- Other names: Lethal osteosclerotic bone dysplasia
- This condition is inherited in an autosomal recessive manner

= Raine syndrome =

Osteosclerotic bone dysplasia, a congenital disorder

Raine syndrome (RNS), also called osteosclerotic bone dysplasia, is a rare autosomal recessive congenital disorder characterized by craniofacial anomalies including microcephaly, noticeably low set ears, osteosclerosis, a cleft palate, gum hyperplasia, a hypoplastic nose, and eye proptosis. It is considered to be a lethal disease, and usually leads to death within a few hours of birth. However, a recent report describes two studies in which children with Raine syndrome have lived to 8 and 11 years old, so it is currently proposed that there is a milder expression that the phenotype can take (Simpson 2009).

==Signs and symptoms==
- Dental pain
- Cavities and dental issues
- Bone aches and pains
- Other chronic health issues
- Tiredness
- Aches

==Genetics==

Raine syndrome appears to be an autosomal recessive disease. There are reports of recurrence in children born of the same parents, and an increased occurrence in children of closely related, genetically similar parents. Individuals with Raine syndrome were either homozygous or compound heterozygous for the mutation of FAM20C. Also observed have been nonsynonymous mutation and splice-site changes (Simpson et al. 2007).

FAM20C, located on chromosome 7p22.3, is an important molecule in bone development. Studies in mice have demonstrated its importance in the mineralization of bones in teeth in early development (OMIM, Simpson et al. 2007, Wang et al. 2010). FAM20C stands for "family with sequence similarity 20, member C." It is also commonly referred to as DMP-4. It is a Golgi-enriched fraction casein kinase and an extracellular serine/threonine protein kinase. It is 107,743 bases long, with 10 exons and 584 amino acids (Weizmann Institute of Science).

==Research==

Current research describes Raine syndrome as a neonatal osteosclerotic bone dysplasia, indicated by its osteosclerotic symptoms that are seen in those with the disease. It has been found that a mutation in the gene FAM20C is the cause of the Raine syndrome phenotype. This microdeletion mutation leads to an unusual chromosome 7 arrangement. The milder phenotypes of Raine syndrome, such as those described in Simpson's 2007 report, suggest that Raine syndrome resulting from missense mutations may not be as lethal as the other described mutations (OMIM).

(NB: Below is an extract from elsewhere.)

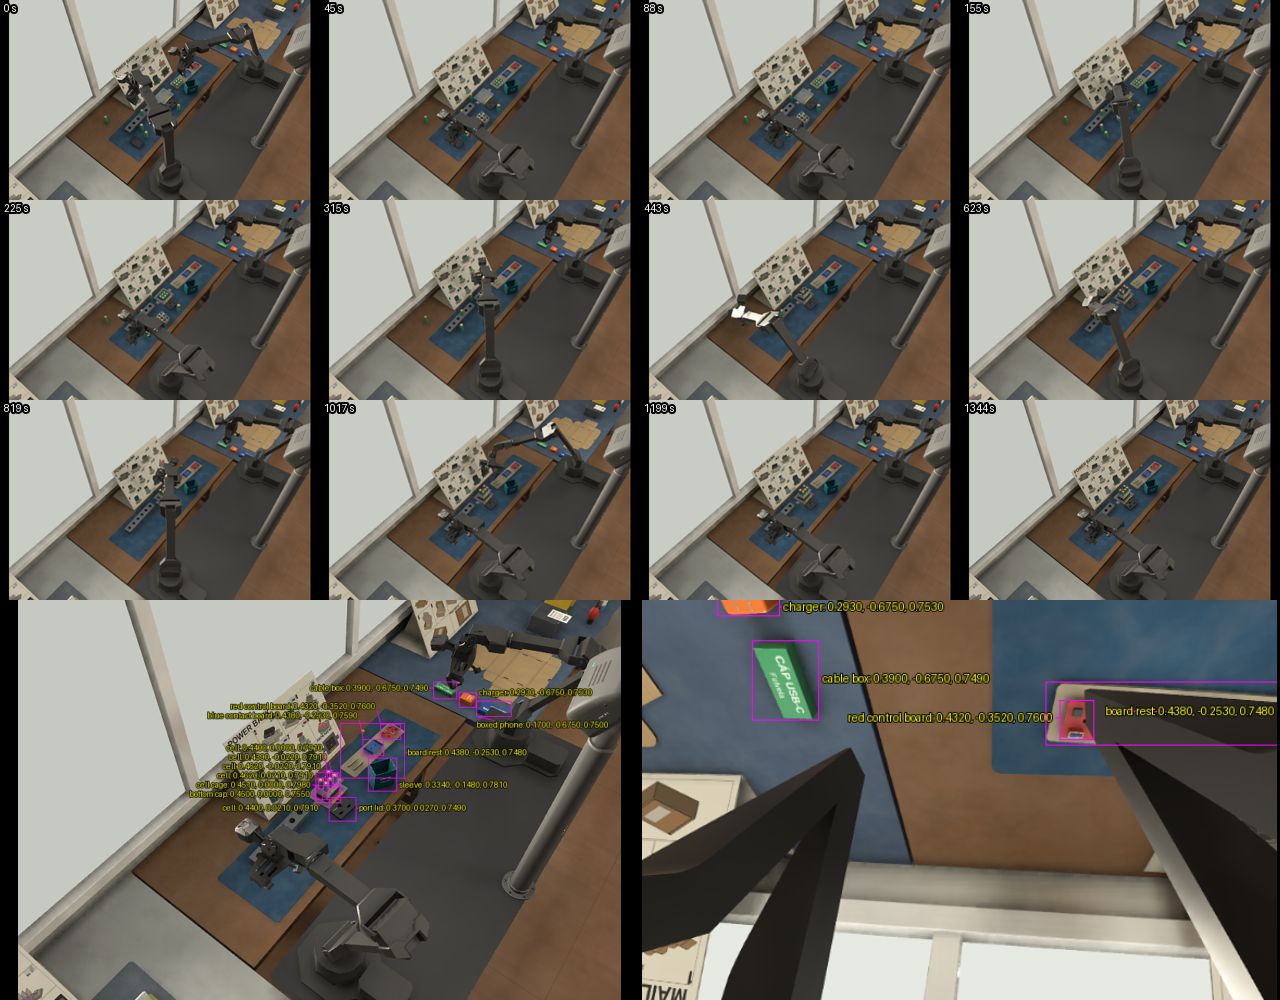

This is supported by findings from Fradin et al. (2011), who reported on children with missense mutations to FAM20C and lived to ages 1 and 4 years, relatively much longer than the life spans of the previously reported children. Simpson et al.'s (2007) report states that to date, affected individuals have had chromosome 7 uniparental isodisomy and a 7p telomeric microdeletion. They had abnormal chromosome 7 arrangements, with microdeletions of their D7S2477 and D7S1484 markers (Simpson 2007).

==History==

It was first characterized in 1991 in a report by J. Raine published on an infant that had been born with an unknown syndrome, which later came to be called Raine syndrome.
In 2020, the first patient with Raine syndrome gave birth to a child. That child is a carrier and was born premature at 1 pounds due to mother's health. The child is not affected but has chance to pass on the disorder to their children. The patient born in BC had multiple dental surgeries to help fix the symptoms of Raine syndrome but her chronic illnesses affect daily.